After that, the three little kittens (via MGM mockery) show up and dance a little, then another vision-impaired trio of mice (before they were mouseketeers) show up and snack on the cheese that was set up behind them. Finally, the true showstoppers that arrived were the ten little indians...and they had to have been making Cleveland dance along with the King Cole Club crowd. The crowd could not take it anymore as soon as King Cole started dancing and indian-chanting. Bo Peep sure had a ball dancing on Cole's belly!

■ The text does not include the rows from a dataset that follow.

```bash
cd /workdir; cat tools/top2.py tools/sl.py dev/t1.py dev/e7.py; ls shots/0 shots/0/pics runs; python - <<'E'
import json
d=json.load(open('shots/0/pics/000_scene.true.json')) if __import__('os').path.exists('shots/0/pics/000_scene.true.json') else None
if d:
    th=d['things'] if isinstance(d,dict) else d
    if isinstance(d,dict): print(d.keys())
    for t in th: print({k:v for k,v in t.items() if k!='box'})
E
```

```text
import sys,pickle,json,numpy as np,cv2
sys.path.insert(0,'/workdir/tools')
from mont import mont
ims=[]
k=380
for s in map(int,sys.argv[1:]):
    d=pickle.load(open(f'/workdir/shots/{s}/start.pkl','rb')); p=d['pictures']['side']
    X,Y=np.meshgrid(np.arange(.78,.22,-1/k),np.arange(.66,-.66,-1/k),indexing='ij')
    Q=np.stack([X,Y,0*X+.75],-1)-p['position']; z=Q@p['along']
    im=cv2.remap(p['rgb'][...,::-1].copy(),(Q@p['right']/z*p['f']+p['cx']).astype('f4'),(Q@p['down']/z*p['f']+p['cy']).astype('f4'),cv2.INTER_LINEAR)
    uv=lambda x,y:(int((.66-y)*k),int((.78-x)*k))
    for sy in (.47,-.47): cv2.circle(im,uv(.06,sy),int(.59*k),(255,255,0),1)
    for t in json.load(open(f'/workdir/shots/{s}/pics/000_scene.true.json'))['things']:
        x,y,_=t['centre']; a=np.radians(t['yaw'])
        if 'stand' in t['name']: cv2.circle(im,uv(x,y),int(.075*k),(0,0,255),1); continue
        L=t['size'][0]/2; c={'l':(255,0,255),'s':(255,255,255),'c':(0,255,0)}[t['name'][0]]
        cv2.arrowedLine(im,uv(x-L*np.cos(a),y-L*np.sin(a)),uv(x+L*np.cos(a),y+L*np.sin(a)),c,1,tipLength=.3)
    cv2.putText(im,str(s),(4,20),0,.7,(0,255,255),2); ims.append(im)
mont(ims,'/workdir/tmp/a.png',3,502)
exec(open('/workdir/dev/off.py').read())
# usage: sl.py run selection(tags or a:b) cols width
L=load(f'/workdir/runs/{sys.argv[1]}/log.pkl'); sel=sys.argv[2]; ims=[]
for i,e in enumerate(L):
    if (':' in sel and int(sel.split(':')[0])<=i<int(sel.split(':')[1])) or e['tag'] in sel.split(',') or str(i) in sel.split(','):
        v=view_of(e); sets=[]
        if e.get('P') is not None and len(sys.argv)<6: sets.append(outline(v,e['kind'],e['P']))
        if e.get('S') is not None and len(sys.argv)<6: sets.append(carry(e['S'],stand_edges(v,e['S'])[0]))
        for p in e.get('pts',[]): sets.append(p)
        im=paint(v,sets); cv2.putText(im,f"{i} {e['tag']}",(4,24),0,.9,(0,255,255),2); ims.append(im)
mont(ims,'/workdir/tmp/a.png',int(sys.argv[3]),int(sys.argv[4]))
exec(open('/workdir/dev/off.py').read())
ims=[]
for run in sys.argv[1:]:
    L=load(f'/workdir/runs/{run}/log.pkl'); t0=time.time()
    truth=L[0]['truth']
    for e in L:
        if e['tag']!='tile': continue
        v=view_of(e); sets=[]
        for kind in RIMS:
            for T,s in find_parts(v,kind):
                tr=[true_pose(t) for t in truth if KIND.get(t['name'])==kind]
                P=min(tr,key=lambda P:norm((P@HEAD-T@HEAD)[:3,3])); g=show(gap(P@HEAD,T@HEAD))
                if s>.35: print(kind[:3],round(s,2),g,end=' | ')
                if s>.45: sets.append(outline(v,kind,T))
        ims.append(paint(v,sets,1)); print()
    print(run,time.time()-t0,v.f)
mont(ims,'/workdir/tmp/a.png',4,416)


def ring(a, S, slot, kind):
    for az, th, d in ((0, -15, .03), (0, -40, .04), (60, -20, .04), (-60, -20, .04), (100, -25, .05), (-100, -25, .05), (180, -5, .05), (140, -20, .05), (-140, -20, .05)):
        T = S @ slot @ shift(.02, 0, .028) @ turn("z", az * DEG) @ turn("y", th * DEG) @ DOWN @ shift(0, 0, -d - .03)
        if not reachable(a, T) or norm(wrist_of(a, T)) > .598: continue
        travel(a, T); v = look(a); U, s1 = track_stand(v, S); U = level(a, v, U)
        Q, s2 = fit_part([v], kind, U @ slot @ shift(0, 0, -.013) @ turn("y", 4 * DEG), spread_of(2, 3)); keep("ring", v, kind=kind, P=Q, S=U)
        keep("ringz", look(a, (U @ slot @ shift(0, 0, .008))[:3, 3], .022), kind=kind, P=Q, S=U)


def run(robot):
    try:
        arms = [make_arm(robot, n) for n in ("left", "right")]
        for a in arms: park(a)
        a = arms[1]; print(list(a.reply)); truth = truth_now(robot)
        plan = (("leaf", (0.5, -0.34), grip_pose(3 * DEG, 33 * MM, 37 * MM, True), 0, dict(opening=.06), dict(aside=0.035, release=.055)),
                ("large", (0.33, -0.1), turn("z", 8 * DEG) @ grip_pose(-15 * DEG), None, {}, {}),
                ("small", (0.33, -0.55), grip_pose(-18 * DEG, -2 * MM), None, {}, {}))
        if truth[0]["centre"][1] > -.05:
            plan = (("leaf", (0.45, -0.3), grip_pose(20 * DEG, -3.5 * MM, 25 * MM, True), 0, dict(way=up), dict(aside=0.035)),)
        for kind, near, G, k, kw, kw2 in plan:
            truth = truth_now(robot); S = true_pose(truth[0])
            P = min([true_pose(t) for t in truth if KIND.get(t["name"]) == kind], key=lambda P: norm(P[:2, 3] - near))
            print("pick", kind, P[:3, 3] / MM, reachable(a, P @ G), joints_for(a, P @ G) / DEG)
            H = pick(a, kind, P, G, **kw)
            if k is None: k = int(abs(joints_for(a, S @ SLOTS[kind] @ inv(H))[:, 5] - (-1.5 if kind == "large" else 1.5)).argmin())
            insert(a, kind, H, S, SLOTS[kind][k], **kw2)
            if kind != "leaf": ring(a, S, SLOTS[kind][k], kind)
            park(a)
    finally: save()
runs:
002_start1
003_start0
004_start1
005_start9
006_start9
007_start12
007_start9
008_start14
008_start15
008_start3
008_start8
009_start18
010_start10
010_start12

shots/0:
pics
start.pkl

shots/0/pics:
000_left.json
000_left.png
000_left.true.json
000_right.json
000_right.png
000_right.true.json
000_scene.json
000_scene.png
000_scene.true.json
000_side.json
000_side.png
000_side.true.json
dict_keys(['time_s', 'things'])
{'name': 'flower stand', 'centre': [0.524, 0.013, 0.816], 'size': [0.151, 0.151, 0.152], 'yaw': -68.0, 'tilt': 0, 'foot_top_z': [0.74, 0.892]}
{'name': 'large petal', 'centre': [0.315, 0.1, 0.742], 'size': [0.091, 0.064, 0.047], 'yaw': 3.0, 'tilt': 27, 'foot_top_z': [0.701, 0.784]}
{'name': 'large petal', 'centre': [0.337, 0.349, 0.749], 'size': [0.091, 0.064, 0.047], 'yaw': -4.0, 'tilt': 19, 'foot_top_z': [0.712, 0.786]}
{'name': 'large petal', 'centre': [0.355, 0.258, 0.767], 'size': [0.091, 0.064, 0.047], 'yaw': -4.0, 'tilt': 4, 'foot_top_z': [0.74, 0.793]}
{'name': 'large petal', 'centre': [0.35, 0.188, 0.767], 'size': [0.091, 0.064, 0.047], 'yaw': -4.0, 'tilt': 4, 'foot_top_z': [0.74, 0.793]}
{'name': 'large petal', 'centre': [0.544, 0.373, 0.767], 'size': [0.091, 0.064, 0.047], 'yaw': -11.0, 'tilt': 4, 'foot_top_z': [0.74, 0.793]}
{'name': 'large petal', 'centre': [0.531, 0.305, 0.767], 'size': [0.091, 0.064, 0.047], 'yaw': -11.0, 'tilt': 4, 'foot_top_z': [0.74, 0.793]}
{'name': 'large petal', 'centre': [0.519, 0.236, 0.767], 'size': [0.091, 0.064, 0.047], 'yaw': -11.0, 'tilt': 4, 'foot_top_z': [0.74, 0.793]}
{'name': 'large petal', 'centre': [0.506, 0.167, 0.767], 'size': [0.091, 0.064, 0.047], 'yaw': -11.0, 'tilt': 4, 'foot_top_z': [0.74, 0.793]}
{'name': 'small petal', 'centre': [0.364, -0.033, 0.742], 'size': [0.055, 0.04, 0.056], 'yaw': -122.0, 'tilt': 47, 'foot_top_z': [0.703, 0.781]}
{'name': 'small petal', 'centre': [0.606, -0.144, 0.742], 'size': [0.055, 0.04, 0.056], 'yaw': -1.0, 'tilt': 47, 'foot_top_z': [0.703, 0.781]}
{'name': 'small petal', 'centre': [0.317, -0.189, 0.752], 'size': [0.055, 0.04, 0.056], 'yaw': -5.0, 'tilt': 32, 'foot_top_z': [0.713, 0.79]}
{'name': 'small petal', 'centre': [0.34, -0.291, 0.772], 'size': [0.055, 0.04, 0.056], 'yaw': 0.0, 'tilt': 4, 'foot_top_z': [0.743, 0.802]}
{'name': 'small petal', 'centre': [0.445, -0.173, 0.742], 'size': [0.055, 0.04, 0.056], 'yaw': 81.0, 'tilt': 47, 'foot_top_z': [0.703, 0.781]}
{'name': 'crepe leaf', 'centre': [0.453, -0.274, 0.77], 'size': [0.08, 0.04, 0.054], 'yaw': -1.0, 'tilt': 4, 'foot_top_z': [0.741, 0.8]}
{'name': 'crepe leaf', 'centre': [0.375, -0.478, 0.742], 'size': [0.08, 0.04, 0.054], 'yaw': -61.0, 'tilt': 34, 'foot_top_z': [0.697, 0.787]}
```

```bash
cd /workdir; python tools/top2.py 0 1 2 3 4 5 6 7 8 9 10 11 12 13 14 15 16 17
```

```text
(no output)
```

Even Mother Hubbard spun Cole like a top into the fountain.

As Cole was about to dance again, the bedlam was suddenly put to a halt as Pandora's Box exploded...and a grandfather clock appeared with the three most influential mice of the cartoon. Hickory Dickory had "docked" the party by showing that it was midnight. So, the party was over and everyone headed home, thanking Cole on their way out. After everyone left, Cole make his good-night proclamation, and he closed up shop by closing his castle...and the book as the cartoon ended...but not without leaving the milk bottle out for the morning milkman.

If there was no such thing as Hickory Dickory Dock to enforce a curfew on the party, would the characters be still partying or would they all have passed out by now? I wouldn't be Humpty Dumpty in either case.